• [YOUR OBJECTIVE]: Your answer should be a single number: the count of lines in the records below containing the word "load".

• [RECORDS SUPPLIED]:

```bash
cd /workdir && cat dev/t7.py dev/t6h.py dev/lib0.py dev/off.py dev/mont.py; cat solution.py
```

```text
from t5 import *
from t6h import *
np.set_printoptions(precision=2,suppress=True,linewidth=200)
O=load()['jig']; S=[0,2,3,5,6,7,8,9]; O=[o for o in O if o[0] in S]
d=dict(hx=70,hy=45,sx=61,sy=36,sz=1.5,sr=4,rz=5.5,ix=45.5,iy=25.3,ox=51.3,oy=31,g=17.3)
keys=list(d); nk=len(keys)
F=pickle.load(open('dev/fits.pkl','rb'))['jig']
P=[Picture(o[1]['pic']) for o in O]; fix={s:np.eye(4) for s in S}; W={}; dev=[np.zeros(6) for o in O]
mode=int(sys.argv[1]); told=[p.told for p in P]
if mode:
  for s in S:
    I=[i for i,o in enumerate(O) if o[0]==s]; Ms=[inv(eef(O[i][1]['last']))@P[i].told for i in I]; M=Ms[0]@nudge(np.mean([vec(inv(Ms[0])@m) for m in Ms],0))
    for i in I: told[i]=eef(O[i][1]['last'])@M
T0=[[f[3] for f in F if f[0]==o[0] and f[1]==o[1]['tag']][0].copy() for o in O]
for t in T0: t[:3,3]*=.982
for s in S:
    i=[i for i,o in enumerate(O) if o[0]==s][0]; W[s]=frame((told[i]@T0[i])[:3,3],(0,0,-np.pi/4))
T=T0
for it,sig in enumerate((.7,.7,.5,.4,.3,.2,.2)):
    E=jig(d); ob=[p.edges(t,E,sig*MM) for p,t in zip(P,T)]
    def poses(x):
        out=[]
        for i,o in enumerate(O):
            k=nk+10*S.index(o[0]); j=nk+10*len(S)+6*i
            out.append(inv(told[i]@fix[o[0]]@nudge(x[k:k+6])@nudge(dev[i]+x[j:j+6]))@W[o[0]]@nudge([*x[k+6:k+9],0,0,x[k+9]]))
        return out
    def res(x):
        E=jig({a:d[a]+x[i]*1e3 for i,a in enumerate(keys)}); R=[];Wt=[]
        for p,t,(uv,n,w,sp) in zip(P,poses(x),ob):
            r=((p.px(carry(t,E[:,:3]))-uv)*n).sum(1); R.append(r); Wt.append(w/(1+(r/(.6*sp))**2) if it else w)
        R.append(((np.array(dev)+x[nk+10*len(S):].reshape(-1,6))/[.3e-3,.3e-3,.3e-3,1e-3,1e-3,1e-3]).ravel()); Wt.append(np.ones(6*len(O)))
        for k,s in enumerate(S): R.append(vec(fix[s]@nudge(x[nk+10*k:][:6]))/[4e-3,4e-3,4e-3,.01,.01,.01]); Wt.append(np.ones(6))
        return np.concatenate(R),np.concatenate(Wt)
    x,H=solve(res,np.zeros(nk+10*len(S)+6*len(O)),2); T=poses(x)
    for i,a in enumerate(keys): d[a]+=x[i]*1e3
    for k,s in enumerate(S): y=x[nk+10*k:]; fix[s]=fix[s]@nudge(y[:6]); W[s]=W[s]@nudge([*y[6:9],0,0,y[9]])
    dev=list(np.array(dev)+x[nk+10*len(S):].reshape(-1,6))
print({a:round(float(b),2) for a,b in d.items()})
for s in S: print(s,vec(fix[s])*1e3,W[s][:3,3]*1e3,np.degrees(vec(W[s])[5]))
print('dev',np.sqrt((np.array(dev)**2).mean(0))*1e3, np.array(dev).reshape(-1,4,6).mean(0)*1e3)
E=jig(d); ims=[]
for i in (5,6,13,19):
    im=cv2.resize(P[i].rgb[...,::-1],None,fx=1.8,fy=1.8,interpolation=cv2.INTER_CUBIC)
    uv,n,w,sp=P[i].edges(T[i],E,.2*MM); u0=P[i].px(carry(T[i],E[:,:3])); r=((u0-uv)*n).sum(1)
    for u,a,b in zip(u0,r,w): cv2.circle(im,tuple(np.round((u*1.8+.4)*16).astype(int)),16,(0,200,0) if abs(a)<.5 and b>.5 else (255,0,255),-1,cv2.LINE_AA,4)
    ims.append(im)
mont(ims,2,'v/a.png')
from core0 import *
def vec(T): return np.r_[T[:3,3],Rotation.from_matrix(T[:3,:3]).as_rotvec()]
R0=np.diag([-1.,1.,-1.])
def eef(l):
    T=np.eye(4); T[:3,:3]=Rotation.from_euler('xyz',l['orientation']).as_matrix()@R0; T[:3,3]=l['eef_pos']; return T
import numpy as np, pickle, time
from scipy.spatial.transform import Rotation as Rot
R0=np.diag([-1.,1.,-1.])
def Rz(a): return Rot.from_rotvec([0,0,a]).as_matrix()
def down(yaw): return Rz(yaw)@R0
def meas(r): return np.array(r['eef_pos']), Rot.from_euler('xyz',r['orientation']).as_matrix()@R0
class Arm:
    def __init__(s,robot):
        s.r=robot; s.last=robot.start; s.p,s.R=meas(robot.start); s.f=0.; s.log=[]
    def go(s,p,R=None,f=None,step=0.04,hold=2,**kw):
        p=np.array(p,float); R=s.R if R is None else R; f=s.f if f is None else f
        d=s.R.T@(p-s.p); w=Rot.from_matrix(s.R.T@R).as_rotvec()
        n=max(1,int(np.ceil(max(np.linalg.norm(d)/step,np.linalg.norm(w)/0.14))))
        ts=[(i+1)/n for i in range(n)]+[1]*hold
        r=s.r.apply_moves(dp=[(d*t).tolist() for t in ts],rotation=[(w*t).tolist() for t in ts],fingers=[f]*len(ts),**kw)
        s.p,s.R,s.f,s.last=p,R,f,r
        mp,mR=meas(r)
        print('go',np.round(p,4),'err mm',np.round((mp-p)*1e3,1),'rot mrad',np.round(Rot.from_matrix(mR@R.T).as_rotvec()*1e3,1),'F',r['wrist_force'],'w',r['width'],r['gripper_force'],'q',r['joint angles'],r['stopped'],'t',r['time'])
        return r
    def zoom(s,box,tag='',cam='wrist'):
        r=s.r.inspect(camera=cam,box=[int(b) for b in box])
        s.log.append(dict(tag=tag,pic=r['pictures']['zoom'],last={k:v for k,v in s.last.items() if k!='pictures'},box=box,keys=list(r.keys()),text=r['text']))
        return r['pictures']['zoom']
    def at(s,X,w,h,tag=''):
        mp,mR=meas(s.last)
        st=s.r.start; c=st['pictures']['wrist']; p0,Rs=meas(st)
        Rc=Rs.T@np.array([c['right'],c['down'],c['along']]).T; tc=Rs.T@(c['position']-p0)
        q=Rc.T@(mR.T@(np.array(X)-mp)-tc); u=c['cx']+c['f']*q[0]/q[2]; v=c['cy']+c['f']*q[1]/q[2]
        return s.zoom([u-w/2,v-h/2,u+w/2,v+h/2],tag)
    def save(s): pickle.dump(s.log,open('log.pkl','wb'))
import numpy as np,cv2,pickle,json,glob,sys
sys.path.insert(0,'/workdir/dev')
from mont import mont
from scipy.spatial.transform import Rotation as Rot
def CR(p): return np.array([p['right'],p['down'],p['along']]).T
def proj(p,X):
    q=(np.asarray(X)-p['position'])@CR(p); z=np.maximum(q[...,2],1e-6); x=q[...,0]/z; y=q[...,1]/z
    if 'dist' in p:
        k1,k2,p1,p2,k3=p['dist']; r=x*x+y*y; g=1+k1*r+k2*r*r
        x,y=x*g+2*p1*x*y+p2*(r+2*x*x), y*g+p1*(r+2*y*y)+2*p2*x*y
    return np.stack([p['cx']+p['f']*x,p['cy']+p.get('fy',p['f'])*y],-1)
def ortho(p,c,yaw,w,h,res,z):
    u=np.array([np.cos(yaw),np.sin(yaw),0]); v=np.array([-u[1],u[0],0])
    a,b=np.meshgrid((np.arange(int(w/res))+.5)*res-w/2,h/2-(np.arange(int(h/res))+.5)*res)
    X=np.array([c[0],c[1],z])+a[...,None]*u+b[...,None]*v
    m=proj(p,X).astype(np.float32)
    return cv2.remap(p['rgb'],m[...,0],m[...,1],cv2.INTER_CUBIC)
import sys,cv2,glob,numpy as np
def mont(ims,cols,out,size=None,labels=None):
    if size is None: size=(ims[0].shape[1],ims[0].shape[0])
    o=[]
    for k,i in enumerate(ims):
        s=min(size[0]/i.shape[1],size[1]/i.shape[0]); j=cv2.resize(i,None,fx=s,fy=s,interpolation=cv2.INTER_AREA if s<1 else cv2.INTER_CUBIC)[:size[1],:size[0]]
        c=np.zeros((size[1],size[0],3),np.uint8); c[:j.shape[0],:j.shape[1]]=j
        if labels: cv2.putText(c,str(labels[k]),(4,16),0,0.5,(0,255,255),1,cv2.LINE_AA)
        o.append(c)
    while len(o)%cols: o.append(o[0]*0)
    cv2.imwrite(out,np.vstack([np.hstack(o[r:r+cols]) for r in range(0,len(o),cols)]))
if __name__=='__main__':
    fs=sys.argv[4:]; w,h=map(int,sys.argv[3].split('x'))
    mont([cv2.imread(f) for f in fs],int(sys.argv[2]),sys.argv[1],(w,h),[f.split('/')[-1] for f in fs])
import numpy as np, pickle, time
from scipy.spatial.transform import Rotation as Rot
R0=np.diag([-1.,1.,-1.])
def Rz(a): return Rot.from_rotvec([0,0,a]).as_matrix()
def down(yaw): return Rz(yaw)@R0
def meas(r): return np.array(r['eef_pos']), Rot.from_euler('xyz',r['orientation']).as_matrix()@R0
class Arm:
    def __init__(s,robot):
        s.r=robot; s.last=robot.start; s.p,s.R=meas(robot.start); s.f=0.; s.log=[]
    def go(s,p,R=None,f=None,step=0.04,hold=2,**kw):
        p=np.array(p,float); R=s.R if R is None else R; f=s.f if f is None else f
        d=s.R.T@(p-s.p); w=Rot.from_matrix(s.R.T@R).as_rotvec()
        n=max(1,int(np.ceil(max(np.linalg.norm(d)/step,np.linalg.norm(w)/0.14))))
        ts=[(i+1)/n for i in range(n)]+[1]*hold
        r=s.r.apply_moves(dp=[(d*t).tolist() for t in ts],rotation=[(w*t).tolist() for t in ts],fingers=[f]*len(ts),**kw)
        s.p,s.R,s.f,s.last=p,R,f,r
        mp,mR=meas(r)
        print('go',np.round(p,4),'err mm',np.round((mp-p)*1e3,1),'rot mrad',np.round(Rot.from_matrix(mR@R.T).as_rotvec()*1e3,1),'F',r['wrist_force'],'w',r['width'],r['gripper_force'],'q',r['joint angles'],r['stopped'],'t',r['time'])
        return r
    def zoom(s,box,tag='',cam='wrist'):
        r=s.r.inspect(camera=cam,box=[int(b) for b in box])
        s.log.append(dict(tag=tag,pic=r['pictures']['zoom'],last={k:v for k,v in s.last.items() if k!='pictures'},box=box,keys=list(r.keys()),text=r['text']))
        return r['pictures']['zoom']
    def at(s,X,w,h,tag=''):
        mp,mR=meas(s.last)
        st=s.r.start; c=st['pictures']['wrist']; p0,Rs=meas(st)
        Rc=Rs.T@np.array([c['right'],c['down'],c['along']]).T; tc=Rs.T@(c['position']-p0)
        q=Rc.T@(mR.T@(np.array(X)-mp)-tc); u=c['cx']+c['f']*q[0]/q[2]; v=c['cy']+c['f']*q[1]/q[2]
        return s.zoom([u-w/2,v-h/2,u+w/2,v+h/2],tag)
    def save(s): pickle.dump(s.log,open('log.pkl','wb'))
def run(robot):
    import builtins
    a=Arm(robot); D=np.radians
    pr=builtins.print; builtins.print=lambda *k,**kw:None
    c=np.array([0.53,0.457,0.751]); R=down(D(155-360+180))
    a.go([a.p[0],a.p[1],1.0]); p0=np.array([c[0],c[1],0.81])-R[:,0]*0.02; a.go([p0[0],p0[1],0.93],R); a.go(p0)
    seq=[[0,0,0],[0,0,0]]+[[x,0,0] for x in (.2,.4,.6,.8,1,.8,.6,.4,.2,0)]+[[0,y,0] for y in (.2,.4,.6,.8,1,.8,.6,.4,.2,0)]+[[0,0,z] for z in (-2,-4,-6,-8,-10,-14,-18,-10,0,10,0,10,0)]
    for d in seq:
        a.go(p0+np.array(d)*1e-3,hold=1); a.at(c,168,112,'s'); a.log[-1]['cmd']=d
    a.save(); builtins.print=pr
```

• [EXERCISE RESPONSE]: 2